The Company is committed to maintaining an environment of respect for people regardless of their gender in all business dealings and achieving a workplace environment free of harassment and discrimination on the basis of gender, physical or mental state, ethnicity, nationality, religion, age or family status. The same principle is applied to the selection of potential candidates for appointment to the Board in order to attract and retain women participation on the Board.
b) Age diversity
The Company does not set any specific target for the boardroom age diversity but will work towards having appropriate age diversity in the Board, if the opportunity arises.
The Company does not fix age limit for its Directors given that such Directors are normally reputed and experienced in the corporate world and could continue to contribute to the Board in steering the Company. The Board is fully committed to promoting age, diversity, valuing the contribution of its members regardless of age, and seek to eliminate age stereotyping and discrimination on age.
c) Ethnic diversity
The Company does not set any specific target for ethnic diversity in the boardroom but will work towards having appropriate ethnic diversity in the Board, if the opportunity arises.
5.1 This policy may be published on the Group’s website.
5.2 The progress made towards implementing the Policy, including objectives, can be disclosed in the Company’s Annual Report.
- Review and Monitoring
6.1 The Committee will review this Policy, as appropriate, to ensure the effectiveness of this Policy.

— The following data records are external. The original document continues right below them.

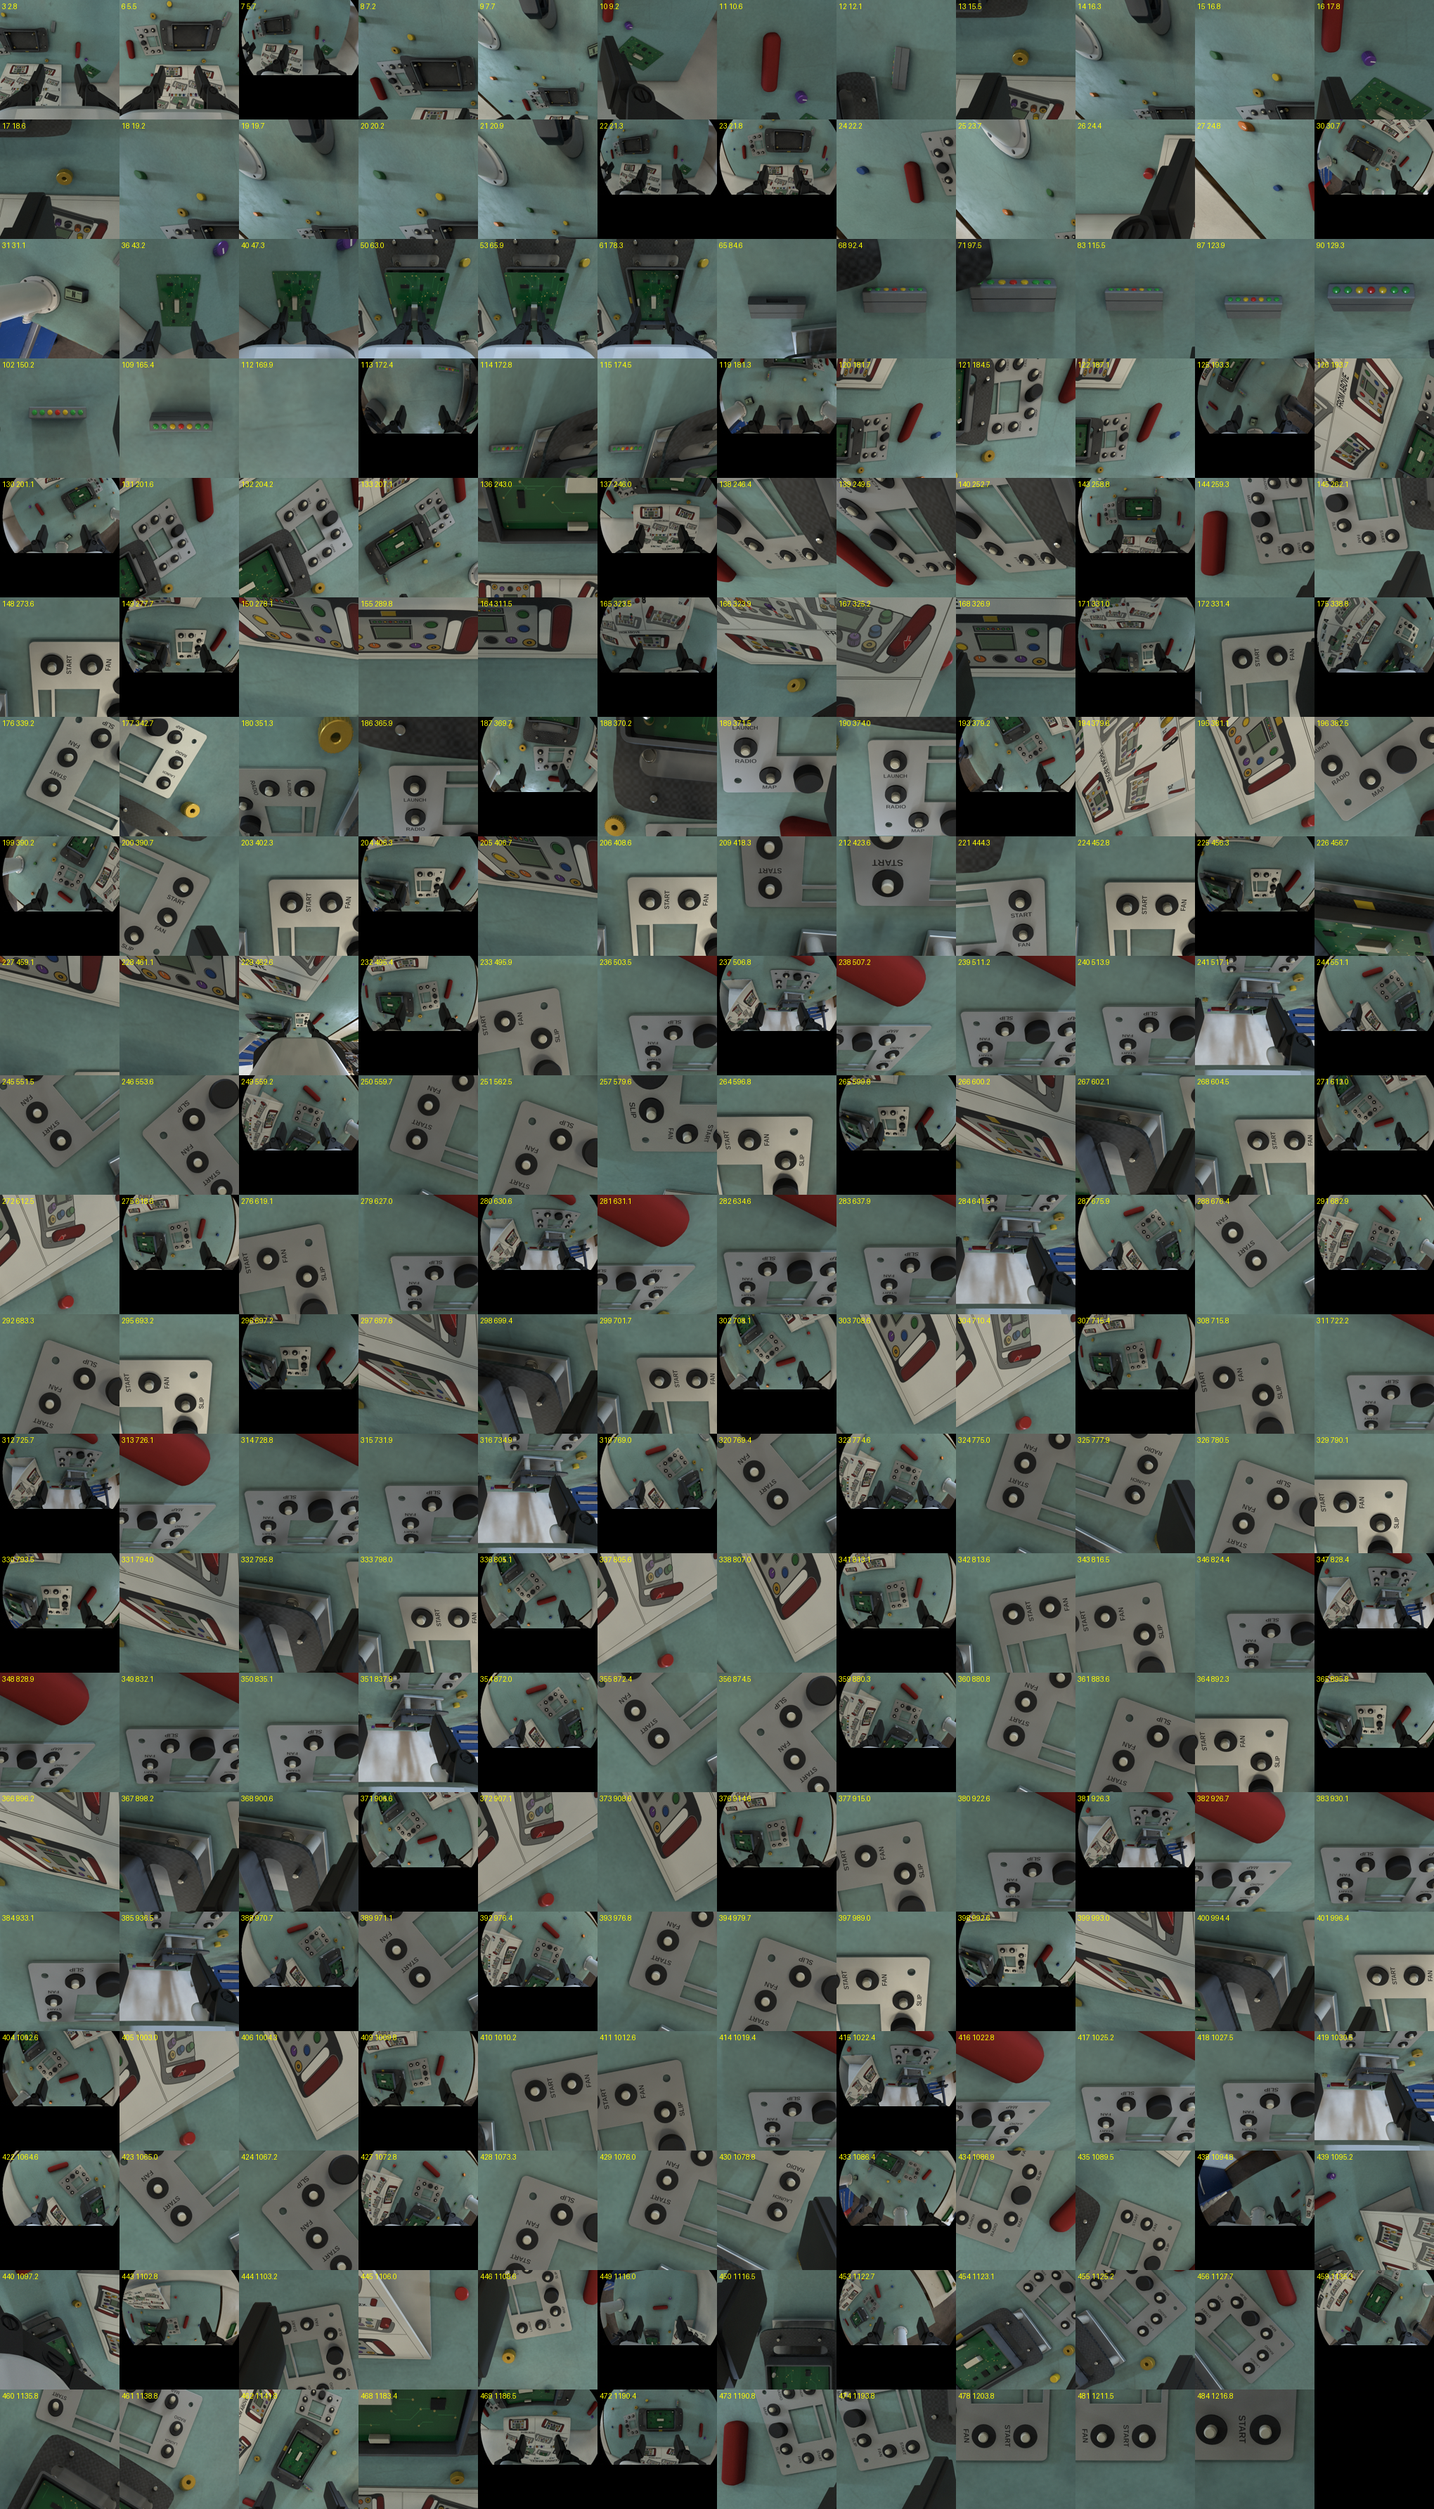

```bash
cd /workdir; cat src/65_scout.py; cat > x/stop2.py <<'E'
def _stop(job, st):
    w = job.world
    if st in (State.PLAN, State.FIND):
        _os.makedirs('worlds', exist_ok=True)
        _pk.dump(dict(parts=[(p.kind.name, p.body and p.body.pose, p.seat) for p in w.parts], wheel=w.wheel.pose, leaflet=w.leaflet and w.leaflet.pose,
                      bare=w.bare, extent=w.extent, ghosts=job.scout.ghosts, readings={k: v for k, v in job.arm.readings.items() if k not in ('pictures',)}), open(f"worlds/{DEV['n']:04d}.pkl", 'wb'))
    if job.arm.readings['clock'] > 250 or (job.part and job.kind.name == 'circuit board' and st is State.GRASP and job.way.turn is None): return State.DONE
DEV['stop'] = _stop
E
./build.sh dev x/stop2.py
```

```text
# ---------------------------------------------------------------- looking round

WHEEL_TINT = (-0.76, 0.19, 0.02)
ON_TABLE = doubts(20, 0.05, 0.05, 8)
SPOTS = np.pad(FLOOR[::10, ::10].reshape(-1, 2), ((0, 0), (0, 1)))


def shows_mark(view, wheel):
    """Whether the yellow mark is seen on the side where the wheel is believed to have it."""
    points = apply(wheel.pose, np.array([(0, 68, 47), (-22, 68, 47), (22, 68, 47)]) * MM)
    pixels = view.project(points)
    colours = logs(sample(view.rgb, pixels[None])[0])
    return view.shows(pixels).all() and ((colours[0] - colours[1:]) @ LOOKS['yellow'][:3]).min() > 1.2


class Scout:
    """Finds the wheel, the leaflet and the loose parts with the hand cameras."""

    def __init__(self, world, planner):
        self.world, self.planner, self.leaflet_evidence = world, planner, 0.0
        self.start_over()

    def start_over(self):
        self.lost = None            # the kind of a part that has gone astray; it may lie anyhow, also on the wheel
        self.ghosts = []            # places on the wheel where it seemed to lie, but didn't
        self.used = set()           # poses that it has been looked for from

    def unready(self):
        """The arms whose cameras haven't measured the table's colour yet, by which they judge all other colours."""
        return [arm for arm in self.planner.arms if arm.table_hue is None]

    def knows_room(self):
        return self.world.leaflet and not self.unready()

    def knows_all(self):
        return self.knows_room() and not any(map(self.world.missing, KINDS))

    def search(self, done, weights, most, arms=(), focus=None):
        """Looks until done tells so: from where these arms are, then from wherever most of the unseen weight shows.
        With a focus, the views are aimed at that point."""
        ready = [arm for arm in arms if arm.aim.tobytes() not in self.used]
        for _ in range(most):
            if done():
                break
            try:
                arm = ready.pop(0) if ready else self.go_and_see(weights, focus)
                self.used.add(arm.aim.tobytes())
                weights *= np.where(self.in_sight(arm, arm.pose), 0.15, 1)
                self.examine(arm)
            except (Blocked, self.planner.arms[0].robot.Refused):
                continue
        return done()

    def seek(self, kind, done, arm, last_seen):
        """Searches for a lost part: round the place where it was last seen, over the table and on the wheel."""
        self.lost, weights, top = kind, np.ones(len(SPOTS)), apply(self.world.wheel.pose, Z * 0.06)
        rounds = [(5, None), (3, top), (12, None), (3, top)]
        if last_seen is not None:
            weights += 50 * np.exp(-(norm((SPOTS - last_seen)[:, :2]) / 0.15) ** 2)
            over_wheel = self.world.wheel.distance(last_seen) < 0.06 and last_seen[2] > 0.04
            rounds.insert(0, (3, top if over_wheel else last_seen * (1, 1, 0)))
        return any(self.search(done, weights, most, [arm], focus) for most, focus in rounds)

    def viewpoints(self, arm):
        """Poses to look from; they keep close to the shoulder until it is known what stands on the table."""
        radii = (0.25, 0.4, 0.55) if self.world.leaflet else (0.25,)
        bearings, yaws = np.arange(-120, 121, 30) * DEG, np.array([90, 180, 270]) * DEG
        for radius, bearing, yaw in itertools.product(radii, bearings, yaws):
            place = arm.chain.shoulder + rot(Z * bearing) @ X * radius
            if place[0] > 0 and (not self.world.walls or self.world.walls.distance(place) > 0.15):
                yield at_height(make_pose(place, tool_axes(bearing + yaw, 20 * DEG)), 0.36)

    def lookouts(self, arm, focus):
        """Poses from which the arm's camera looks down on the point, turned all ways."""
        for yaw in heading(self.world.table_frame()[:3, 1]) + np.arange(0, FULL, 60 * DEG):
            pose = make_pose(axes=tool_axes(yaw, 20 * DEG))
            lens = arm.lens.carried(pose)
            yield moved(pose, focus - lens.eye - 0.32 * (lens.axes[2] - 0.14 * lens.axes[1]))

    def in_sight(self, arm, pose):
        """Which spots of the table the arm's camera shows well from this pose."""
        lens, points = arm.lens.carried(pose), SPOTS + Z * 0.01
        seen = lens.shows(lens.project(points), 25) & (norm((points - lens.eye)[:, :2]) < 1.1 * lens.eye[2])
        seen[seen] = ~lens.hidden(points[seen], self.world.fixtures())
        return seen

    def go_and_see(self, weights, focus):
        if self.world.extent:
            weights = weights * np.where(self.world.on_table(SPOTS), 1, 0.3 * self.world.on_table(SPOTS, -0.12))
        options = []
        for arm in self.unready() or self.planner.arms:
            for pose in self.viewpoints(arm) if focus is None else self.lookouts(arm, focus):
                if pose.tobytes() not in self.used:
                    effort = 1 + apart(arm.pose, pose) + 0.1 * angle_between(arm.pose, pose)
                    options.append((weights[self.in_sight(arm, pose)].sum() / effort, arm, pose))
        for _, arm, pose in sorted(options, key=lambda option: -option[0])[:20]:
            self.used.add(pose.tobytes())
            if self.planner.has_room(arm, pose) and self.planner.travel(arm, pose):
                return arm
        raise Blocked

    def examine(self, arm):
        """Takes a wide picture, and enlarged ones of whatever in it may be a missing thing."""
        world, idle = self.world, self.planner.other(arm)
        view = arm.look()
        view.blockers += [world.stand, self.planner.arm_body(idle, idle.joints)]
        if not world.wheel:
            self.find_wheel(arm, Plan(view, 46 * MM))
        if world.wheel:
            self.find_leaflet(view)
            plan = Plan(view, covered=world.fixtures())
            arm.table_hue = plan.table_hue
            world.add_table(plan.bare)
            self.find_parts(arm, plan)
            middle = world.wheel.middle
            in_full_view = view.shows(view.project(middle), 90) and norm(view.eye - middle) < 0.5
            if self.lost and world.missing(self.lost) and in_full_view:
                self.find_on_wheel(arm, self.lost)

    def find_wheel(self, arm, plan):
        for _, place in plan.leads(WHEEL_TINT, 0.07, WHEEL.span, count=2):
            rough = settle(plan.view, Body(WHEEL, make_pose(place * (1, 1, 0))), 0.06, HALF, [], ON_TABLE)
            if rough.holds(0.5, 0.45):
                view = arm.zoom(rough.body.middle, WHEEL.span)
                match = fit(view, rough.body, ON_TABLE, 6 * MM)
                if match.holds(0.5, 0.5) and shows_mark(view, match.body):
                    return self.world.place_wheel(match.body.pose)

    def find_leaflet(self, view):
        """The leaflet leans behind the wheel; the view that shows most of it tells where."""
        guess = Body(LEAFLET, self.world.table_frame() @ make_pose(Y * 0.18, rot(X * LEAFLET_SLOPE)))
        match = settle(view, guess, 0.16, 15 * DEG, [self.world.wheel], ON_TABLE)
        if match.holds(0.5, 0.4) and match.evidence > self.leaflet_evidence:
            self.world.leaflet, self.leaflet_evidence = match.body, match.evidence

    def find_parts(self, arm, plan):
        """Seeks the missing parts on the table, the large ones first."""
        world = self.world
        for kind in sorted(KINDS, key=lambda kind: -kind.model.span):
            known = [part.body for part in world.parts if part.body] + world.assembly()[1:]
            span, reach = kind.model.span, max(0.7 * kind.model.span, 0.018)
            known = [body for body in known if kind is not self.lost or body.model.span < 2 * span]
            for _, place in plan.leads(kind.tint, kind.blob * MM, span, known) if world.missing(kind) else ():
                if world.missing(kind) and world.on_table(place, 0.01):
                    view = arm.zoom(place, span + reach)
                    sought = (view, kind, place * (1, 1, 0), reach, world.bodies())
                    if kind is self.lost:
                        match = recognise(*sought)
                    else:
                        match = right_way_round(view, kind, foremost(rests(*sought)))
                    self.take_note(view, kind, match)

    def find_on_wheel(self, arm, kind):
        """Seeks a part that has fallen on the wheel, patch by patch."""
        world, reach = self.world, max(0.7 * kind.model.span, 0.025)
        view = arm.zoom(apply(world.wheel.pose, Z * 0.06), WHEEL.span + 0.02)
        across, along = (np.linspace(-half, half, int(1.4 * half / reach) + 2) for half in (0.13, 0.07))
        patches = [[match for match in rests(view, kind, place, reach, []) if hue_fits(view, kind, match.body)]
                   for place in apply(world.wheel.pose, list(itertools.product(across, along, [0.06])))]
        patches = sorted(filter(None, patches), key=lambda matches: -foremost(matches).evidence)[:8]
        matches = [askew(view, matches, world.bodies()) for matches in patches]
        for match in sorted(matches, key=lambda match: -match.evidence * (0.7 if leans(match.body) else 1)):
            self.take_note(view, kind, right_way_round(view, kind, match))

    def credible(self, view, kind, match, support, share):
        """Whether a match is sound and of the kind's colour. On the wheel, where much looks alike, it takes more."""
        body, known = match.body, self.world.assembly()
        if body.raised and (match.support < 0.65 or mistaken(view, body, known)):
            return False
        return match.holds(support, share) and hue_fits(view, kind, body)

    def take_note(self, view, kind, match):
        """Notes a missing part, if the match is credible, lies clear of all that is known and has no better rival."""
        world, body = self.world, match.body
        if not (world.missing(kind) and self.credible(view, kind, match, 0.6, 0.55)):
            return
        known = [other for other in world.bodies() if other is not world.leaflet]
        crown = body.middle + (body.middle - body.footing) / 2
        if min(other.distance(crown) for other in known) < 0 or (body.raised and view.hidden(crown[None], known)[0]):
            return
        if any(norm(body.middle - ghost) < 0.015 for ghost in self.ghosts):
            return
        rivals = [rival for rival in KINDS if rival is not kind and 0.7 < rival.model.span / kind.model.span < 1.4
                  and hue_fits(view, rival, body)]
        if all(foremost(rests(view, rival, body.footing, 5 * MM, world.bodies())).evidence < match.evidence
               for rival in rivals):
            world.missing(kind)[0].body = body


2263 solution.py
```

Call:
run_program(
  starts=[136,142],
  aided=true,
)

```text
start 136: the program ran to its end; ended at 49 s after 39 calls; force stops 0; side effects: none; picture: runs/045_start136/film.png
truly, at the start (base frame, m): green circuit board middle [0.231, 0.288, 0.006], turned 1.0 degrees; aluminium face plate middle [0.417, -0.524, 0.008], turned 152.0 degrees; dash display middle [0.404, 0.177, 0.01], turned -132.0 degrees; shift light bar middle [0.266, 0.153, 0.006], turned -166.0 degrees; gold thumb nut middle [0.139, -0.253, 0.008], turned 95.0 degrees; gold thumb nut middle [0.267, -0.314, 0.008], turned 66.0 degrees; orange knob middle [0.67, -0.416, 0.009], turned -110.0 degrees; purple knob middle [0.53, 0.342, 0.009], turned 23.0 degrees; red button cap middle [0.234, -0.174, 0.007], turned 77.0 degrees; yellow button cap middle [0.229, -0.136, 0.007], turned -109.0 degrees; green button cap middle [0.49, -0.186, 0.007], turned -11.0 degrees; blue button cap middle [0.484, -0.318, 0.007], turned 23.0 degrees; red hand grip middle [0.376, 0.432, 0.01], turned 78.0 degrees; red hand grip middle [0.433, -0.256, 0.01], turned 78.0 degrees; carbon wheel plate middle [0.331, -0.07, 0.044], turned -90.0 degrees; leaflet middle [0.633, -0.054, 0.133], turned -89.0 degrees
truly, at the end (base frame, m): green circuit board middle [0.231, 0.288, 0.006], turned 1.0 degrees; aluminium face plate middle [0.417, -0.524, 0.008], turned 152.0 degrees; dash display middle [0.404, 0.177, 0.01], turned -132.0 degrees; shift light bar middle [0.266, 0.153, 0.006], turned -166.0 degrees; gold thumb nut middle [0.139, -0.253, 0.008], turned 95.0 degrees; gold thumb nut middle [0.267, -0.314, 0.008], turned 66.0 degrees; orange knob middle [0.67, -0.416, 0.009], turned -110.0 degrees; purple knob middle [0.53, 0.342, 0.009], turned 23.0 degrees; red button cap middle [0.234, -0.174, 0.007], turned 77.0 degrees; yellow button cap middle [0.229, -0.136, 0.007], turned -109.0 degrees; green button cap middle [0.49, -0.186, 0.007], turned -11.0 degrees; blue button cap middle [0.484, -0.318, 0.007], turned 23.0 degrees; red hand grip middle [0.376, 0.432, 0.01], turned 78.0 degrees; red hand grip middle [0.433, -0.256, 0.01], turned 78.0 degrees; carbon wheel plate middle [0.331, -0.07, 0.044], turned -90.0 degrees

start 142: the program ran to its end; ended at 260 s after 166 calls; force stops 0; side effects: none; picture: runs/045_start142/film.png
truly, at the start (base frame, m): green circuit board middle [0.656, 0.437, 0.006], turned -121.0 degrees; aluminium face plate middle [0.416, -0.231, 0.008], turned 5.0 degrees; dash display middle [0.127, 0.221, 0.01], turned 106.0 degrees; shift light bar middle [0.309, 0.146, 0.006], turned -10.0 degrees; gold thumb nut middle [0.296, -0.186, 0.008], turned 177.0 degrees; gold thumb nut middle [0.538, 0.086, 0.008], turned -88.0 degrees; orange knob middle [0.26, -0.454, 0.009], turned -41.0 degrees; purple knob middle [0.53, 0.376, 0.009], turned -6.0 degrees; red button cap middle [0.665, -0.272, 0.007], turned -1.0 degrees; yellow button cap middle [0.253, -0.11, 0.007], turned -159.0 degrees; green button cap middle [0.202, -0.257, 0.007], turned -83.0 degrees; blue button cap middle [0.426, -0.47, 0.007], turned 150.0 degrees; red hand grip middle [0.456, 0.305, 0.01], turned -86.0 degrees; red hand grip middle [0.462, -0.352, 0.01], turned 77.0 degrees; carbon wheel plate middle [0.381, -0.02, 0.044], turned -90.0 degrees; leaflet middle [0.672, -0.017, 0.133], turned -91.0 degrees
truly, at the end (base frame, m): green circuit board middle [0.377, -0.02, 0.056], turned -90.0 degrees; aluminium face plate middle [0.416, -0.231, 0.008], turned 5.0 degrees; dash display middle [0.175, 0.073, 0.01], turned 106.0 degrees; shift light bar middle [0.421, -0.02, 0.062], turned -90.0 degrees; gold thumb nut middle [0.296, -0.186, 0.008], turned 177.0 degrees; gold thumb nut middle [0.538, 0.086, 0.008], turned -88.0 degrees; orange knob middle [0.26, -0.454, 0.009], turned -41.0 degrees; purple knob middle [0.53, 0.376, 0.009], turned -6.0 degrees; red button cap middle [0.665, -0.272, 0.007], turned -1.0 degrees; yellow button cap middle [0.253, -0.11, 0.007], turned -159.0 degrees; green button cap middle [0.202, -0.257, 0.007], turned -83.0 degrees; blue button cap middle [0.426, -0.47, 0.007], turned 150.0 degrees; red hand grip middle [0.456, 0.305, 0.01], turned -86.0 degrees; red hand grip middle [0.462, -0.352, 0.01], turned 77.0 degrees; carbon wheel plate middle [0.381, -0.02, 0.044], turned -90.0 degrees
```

The Committee will recommend any required revisions to the Board for approval.
6.2 The Committee will keep this Policy under review to ensure its effectiveness and alignment with best practice and the requirements of the Code of Corporate Governance, as amended from time to time, and any other relevant legislation.
6.3 An induction programme will be provided to each new director to ensure that he or she has a thorough understanding of the Group’s operations and policies as well as his or her role and responsibilities and to address any gaps in his or her knowledge. Relevant training will also be provided to directors from time to time.
Reviewed & Recommended by Nominating Committee on 25 February 2020.
Approved by the Board on 25 February 2020.